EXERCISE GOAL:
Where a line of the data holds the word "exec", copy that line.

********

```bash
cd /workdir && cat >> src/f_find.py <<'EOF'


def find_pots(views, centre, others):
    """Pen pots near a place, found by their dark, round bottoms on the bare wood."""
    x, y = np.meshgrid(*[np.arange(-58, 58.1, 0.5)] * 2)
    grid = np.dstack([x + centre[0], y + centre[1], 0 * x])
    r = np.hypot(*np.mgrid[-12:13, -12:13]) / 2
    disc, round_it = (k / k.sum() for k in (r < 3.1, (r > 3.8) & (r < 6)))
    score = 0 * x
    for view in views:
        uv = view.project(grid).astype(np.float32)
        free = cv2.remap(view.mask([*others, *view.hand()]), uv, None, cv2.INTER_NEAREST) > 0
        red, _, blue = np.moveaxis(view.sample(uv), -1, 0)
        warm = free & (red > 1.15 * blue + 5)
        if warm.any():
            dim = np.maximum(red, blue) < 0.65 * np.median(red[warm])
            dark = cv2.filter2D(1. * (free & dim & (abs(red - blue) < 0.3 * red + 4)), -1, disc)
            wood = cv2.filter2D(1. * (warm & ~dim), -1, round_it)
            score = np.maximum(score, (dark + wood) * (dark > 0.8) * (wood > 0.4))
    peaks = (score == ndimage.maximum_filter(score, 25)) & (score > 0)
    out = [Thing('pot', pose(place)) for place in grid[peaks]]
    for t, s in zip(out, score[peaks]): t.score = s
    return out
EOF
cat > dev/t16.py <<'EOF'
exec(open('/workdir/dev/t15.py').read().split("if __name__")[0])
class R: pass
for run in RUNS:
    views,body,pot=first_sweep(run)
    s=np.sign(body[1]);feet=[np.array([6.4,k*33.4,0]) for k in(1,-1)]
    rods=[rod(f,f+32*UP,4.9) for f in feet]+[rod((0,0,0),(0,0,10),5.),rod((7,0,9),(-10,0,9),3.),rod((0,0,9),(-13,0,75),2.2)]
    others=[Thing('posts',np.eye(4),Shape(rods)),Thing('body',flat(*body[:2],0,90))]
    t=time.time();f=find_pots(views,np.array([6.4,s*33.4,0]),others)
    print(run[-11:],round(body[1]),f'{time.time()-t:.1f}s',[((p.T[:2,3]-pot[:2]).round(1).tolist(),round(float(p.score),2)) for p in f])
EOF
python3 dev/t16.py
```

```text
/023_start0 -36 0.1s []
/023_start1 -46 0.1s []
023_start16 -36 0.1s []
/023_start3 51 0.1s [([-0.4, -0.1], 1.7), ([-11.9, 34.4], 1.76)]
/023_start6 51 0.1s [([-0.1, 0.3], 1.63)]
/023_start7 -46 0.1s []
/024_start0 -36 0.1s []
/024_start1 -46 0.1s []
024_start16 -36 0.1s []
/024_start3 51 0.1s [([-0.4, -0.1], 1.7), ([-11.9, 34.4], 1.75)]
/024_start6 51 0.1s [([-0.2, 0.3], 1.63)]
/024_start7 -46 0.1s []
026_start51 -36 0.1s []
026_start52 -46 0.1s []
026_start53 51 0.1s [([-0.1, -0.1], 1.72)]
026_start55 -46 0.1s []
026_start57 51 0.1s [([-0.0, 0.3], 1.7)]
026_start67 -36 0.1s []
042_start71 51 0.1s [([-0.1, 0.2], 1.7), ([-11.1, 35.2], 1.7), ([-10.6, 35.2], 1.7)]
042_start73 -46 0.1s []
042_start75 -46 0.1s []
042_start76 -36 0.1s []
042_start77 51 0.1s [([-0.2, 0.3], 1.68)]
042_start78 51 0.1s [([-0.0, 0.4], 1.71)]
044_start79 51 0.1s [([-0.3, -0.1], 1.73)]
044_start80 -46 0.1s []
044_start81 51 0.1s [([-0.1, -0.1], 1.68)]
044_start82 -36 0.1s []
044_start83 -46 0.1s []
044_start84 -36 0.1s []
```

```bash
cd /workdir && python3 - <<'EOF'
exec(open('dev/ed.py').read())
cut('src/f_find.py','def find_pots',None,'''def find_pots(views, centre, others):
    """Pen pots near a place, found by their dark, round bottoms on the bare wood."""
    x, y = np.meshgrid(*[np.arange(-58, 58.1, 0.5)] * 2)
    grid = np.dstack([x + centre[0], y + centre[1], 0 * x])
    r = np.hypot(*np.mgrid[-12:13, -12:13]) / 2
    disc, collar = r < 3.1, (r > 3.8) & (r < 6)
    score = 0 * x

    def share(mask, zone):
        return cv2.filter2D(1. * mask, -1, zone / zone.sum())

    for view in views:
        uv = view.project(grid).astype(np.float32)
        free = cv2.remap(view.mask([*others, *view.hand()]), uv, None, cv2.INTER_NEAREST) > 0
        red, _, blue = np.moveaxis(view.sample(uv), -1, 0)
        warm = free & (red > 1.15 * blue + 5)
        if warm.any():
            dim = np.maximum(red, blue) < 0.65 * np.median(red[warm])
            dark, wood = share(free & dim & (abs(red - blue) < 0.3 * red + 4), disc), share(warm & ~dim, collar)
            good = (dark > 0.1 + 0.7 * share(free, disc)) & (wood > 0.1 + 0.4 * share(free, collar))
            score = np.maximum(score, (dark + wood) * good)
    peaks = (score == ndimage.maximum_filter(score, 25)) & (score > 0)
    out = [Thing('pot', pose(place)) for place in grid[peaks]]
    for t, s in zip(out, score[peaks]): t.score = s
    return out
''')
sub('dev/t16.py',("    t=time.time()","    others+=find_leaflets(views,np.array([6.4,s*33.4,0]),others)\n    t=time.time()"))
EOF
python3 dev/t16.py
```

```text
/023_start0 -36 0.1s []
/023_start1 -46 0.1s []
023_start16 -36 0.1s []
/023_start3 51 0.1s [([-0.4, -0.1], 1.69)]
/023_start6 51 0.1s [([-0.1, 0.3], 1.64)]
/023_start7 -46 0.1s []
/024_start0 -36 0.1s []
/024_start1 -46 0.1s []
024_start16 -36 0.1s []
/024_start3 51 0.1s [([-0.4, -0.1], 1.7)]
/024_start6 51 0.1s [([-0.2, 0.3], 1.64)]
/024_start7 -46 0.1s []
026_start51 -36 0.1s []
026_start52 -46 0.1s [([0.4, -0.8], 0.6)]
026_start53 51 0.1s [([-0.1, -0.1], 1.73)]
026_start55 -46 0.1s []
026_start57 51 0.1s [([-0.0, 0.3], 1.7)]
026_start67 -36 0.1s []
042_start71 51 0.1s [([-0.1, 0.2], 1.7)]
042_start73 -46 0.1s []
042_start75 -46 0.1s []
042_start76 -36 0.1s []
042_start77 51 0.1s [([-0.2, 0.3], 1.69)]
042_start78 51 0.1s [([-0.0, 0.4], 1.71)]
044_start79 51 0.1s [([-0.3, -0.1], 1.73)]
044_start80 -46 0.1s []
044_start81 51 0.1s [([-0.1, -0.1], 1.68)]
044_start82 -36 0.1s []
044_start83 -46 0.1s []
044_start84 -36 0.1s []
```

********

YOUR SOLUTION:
exec(open('/workdir/dev/t15.py').read().split("if __name__")[0])
exec(open('dev/ed.py').read())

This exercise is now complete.